Pakar Hukum Pidana Universitas Trisakti Jakarta Abdul Fickar berpendapat, survei KedaiKopi valid karena berbasis data. Hasilnya, kata Fickar, bisa dijadikan alat ukur kinerja kejaksaan. Menyangkut disparitas dalam penegakan hukum yang berbeda, seharusnya menjadi cerminan kejaksaaan dalam melakukan perbaikan pelayanan publik.
“Selain itu menjadi dasar untuk menindak pejabat kejaksaan yang memang sengaja melakukan perbuatan pilih kasih,” ujar Fickar, Sabtu (14/8/2021).
Terutama, kata dia, perlakuan pada penjahat atau kriminal dari kalangan sendiri seperti jaksa Pinangki. Seharusnya, jaksa Pinangki mendapat hukuman yang berat, karena di samping sudah ‘melakukan kejahatan’, statusnya sebagai penegak hukum telah menghancurkan nama baik institusi kejaksaan dan profesi jaksa yang terkenal kaya raya dengan hobby foya-foya.
“Ini sungguh sama sekali tidak mencerminkan abdi masyarakat yang baik,” katanya.
Terkait reformasi birokrasi, menurut Fickar, seharusnya bisa menjadi prioritas Jaksa Agung dan kejaksaan. Setidaknya kejaksaan harus dibersihkan dari oknum-oknum yang mewariskan sistem korup. Kewenangan kejaksaan pun harus bisa digunakan sebagai alat memberantas korupsi melalui tuntutan-tuntutan di pengadilan karena jaksa adalah penjaga undang-undang.
Sementara terkait adanya penyitaan aset yang tak berkaitan dengan perkara, Fickar sepakat bahwa tak boleh dilakukan. Pada prinsipnya, penyitaan hanya sebatas pada aset pribadi yang terkait atau hasil kejahatan. Sedangkan aset korporasi apalagi berkaitan dengan masyarakat, seharusnya tidak bisa disita secara serampangan.
“Kejaksaan tidak boleh bermain api, sebab bisa timbul kesan dalam penanganan korupsi. Bukan mustahil muncul persepsi bahwa kejaksaan juga melakukan korupsi atau biasa disebut dengan double crime (kejahatan ganda),” ujar Fickar.
Penanganan kasus tersebut ditengarai mengganggu roda pasar saham dan investasi di Indonesia.

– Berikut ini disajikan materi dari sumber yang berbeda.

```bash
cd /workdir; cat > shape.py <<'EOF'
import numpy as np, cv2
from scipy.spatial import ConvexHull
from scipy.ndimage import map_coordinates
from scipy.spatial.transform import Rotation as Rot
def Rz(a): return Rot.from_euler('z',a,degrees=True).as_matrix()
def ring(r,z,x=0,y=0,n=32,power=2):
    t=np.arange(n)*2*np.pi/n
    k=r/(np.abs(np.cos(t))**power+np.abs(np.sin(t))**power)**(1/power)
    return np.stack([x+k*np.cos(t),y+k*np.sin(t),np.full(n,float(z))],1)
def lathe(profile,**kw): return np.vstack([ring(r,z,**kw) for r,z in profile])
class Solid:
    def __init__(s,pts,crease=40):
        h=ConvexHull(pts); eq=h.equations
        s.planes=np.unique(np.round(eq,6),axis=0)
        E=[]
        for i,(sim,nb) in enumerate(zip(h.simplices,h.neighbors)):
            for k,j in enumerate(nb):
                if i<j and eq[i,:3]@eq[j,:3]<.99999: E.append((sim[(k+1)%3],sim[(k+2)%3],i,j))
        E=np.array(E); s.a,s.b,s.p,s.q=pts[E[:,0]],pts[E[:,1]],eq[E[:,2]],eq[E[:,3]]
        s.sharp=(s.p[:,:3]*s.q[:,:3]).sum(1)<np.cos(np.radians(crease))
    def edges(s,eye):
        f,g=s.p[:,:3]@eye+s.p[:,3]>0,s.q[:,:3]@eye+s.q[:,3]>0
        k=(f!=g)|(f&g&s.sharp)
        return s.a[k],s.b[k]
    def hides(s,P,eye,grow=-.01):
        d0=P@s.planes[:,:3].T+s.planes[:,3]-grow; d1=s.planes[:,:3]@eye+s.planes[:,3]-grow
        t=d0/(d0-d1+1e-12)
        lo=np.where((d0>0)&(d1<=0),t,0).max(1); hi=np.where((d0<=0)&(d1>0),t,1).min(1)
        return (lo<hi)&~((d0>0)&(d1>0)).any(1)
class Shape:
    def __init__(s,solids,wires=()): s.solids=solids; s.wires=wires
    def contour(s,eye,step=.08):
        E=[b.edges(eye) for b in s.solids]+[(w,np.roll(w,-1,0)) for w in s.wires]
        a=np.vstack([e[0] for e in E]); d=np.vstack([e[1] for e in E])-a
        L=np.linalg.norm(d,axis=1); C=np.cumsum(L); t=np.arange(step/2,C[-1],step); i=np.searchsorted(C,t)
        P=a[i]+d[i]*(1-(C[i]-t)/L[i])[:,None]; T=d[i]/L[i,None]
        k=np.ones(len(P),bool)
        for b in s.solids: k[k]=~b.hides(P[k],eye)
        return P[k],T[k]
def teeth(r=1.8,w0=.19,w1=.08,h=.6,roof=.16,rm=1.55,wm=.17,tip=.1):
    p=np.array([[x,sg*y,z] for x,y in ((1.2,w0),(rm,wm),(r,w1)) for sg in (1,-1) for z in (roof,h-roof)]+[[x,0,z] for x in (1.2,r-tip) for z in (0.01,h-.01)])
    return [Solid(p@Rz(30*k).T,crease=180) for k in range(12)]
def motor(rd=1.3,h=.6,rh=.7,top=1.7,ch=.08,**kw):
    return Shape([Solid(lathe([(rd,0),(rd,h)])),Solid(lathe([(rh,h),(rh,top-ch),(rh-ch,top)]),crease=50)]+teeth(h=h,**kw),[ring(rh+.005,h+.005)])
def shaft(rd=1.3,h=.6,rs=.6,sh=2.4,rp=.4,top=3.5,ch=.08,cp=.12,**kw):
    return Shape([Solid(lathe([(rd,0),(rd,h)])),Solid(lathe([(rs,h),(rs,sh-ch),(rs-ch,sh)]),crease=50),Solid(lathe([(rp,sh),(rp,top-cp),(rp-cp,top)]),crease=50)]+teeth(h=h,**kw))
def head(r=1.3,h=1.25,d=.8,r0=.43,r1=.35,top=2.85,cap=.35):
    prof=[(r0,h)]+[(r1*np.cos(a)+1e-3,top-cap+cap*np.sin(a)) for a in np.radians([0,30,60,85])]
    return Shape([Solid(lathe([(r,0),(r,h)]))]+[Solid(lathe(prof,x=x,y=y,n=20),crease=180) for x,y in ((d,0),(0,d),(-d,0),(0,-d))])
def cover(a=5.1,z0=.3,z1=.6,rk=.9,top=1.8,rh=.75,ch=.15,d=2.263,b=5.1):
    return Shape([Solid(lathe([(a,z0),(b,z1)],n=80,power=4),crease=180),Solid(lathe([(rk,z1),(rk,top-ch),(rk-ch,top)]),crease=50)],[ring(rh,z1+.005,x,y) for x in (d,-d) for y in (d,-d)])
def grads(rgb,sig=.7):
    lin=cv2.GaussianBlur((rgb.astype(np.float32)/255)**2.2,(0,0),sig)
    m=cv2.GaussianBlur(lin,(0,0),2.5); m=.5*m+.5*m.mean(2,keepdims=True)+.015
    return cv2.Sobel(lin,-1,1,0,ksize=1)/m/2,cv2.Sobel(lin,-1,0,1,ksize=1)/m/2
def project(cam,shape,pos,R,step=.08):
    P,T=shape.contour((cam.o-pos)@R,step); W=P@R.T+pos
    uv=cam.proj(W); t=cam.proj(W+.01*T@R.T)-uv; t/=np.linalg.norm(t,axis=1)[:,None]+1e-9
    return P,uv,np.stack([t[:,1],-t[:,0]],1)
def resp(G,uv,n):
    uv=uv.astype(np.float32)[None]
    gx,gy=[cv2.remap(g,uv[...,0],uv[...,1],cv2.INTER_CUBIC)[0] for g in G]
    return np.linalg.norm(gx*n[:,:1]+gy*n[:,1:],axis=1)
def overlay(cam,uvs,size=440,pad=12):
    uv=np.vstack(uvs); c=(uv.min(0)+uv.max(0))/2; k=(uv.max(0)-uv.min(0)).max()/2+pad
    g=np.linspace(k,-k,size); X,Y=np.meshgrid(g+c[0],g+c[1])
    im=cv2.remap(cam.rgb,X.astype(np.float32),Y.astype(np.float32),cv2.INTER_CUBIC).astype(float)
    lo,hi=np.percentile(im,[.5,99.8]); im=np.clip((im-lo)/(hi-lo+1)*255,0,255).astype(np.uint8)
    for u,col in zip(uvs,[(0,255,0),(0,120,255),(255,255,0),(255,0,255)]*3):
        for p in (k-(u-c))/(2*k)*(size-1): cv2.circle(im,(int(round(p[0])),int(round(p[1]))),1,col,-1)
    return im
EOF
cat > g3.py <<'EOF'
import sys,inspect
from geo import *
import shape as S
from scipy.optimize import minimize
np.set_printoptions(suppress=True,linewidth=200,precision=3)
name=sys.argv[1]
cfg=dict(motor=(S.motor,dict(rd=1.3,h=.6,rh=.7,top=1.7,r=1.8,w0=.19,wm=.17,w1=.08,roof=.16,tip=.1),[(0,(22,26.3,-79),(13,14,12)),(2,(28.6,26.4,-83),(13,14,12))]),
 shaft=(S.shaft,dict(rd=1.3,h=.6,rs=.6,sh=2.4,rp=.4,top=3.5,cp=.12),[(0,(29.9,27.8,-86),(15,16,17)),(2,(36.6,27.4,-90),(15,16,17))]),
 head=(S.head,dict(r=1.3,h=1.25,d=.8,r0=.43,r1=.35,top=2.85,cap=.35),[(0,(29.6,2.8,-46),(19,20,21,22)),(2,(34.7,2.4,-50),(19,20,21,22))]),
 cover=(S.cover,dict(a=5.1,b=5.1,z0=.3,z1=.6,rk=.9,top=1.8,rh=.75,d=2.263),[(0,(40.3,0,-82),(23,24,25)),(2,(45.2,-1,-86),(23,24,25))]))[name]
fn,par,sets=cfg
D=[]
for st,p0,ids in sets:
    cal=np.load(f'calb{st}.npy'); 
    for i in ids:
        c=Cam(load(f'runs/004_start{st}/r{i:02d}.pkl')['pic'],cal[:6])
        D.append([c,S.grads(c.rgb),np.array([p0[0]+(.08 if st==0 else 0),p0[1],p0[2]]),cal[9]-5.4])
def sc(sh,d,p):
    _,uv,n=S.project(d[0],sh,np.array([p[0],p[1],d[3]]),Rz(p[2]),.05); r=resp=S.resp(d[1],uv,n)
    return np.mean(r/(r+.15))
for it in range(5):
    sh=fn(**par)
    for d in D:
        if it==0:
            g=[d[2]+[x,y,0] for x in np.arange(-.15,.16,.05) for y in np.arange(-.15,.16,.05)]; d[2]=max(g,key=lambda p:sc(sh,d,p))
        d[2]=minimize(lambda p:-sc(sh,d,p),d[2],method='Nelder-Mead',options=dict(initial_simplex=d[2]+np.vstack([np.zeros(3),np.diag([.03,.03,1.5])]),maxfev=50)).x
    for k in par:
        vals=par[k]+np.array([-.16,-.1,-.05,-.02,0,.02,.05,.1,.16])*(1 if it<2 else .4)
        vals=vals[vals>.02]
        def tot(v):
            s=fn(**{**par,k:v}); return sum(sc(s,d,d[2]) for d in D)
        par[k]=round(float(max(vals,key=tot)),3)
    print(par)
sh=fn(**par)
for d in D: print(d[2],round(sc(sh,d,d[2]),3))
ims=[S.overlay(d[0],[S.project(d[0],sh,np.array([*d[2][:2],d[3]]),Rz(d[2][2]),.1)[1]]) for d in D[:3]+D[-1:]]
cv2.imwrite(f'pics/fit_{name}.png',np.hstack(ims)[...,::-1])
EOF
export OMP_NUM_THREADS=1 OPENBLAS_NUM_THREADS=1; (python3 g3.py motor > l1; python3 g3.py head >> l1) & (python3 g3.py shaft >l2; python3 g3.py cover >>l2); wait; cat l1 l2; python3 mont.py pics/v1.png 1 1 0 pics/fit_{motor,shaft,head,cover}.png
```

Menurut Fickar, itu harus menjadi kesadaran para jaksa penyidik dan penuntut umum bahkan Jaksa Agung yang harus belajar dari banyak literatur bahwa tak boleh menyita aset korporasi secara sembrono, apalagi korporasi yang sudah ‘go public’.
“Sekali lagi saya ingatkan, yang boleh disita itu aset-aset pribadi para terduga korupsinya. Dengan begitu, tidak timbul kesan kejaksaan memanfaatkan kewenangan penyitaannya untuk melakukan tindak pidana,” tuturnya.
Hal itu menjadi diskriminasi terutama terhadap kasus-kasus yang terdakwanya tidak ditahan dan tidak disita asetnya, meskipun banyak bukti menunjukkan bahwa itu hasil dari kejahatan. “Artinya ada permainan oknum kejaksaan yang harus ditertibkan.”